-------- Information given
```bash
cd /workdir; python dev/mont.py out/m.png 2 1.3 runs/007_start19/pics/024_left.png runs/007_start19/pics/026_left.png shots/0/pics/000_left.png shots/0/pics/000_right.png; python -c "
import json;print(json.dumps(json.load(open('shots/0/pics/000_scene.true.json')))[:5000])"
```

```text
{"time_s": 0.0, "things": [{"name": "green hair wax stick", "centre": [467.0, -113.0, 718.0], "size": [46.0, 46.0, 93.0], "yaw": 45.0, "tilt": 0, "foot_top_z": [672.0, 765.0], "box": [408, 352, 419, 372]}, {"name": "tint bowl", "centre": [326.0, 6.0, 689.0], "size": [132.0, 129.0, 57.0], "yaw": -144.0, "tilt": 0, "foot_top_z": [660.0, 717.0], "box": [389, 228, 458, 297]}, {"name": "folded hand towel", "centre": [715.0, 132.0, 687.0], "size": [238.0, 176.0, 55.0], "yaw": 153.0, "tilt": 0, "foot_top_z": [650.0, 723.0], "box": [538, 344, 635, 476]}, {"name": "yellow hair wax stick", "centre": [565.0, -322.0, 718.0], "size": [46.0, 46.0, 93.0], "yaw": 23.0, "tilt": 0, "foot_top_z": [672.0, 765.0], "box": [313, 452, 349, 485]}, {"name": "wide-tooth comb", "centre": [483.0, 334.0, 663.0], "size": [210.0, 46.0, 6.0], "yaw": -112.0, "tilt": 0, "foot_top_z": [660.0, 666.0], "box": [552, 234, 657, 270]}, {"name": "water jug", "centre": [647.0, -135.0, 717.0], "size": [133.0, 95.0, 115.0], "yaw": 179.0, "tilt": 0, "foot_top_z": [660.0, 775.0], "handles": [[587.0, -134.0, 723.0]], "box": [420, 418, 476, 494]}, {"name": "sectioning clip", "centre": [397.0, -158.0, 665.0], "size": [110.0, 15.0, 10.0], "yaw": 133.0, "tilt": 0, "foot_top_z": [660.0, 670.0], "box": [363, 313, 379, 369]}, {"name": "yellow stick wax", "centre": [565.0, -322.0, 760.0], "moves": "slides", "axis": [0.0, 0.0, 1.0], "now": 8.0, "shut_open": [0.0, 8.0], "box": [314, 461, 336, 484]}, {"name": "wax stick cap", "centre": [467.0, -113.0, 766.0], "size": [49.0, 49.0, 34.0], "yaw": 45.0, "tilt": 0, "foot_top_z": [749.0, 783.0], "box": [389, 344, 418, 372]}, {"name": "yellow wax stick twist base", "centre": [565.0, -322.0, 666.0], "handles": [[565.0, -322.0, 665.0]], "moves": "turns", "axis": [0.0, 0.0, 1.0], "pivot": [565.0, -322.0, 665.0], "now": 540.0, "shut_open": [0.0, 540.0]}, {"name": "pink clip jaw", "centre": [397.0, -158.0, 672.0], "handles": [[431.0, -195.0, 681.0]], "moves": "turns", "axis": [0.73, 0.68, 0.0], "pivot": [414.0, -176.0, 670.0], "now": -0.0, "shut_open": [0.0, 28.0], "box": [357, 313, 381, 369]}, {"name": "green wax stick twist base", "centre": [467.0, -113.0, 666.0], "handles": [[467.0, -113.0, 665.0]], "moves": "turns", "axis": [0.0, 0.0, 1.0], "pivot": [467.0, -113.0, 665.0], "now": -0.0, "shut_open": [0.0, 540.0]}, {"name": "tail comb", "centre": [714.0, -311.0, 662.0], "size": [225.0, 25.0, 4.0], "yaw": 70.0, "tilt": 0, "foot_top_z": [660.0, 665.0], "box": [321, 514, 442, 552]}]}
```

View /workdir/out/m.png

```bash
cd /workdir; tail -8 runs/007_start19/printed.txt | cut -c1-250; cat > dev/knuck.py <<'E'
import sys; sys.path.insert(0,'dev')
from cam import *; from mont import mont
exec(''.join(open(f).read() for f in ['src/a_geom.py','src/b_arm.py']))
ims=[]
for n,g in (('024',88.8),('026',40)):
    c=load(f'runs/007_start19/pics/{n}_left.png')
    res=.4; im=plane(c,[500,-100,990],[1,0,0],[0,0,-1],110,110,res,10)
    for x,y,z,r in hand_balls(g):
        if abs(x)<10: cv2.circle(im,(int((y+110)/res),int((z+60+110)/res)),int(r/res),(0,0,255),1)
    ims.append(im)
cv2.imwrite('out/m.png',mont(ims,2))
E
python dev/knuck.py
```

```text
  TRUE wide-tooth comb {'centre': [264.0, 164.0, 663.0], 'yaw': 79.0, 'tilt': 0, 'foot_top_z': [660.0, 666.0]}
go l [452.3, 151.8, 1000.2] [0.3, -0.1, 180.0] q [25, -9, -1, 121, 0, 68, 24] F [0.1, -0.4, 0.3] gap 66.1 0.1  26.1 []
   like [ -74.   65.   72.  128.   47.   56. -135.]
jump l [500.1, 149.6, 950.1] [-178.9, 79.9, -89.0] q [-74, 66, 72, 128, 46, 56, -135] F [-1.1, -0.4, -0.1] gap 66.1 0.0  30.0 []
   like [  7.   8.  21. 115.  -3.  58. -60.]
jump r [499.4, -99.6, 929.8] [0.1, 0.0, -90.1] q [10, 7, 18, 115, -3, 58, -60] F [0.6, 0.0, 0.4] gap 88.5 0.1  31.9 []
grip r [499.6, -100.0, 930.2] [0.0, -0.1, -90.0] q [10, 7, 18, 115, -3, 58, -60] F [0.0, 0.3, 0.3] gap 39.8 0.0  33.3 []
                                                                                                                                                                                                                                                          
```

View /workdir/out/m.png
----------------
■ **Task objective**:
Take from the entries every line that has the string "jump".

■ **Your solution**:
jump l [500.1, 149.6, 950.1] [-178.9, 79.9, -89.0] q [-74, 66, 72, 128, 46, 56, -135] F [-1.1, -0.4, -0.1] gap 66.1 0.0  30.0 []
jump r [499.4, -99.6, 929.8] [0.1, 0.0, -90.1] q [10, 7, 18, 115, -3, 58, -60] F [0.6, 0.0, 0.4] gap 88.5 0.1  31.9 []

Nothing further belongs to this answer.